С момента получения телеграммы я не проронила ни одной слезы, но стоило мне перешагнуть порог кабинета папá, как всю душу охватило такое чувство безнадежной тоски, что я зарыдала так, как никогда не плакала.

Мамá, конечно, собралась сразу в Киев. Решено было, что я останусь при Олечек, а мой муж повезет здоровых детей из Пилямонта, где тоже были случаи скарлатины, в Довторы. Момент первого инстинктивного отчаяния прошел. Телеграммы из Киева приходили скорее успокоительные, и к тому же надо было взять себя в руки, чтобы Олечек, у которой было сорок один температуры, ничего бы не знала.

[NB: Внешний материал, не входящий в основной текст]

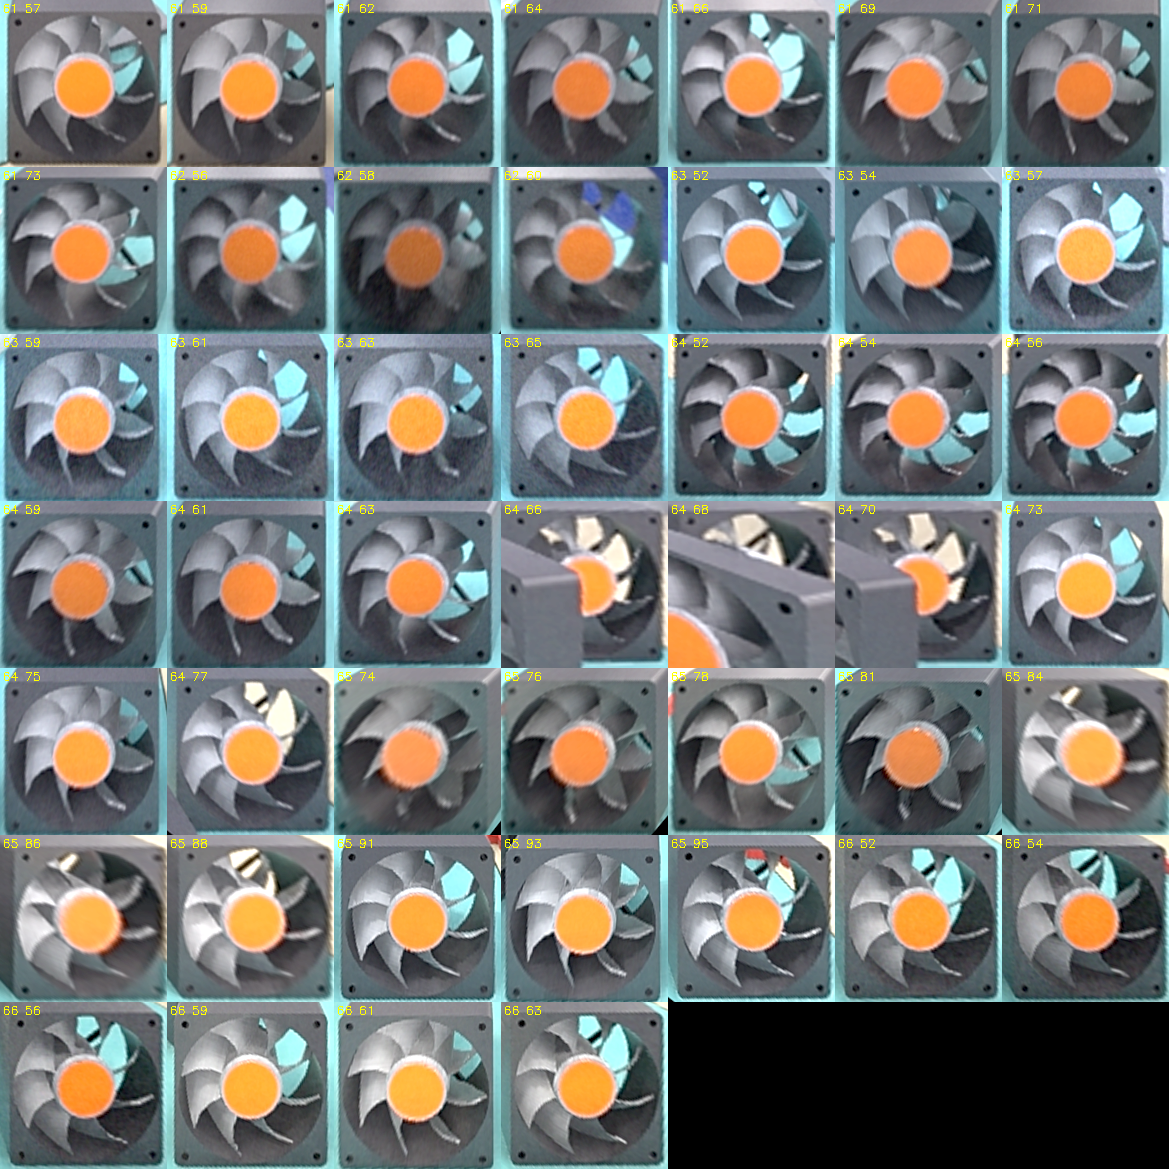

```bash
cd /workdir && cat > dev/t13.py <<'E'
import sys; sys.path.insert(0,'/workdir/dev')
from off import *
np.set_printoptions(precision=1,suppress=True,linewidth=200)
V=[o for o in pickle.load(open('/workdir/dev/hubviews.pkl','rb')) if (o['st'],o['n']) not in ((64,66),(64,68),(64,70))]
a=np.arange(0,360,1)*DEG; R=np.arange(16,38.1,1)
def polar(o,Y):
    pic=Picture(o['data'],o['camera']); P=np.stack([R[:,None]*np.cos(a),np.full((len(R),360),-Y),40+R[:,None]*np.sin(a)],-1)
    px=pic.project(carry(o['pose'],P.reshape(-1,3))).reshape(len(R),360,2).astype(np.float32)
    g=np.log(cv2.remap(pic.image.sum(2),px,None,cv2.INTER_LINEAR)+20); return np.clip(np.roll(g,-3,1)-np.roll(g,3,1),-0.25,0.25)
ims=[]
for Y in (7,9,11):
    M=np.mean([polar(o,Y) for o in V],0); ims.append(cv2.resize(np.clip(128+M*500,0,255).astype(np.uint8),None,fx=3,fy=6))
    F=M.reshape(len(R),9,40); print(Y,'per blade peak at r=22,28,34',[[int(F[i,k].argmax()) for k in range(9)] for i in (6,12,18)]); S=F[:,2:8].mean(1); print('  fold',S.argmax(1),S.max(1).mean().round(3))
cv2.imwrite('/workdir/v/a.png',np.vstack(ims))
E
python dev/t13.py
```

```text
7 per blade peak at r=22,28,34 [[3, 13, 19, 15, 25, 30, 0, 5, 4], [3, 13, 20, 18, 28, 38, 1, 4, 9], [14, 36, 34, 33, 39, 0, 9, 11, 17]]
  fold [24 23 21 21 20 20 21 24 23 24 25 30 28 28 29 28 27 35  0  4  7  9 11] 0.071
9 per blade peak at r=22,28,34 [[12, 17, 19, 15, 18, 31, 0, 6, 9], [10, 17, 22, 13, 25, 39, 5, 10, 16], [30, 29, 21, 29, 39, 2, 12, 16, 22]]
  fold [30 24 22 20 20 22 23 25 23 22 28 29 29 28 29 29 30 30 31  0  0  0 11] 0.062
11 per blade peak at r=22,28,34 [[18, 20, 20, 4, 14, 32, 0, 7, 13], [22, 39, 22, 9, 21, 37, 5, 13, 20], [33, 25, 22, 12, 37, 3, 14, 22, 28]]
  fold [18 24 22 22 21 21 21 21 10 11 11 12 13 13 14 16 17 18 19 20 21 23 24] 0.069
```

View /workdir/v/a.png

Как ни тяжело было с такой тревогой в сердце расставаться с мужем, последующие дни прошли сравнительно спокойно. Газеты приносили успокоительные бюллетени: мамá уже была при папá — эта мысль тоже успокаивала, и, кроме того, положение Олечка было настолько серьезно, что требовало сосредоточивания на себе всего моего внимания.

Приехала выписанная из Петербурга милая сиделка Николаева, выходившая Наташу, поселился, на время болезни, в доме доктор, кроме приезжавшего ежедневно из Кейдан нашего земского врача, и мы все жили нашей больной.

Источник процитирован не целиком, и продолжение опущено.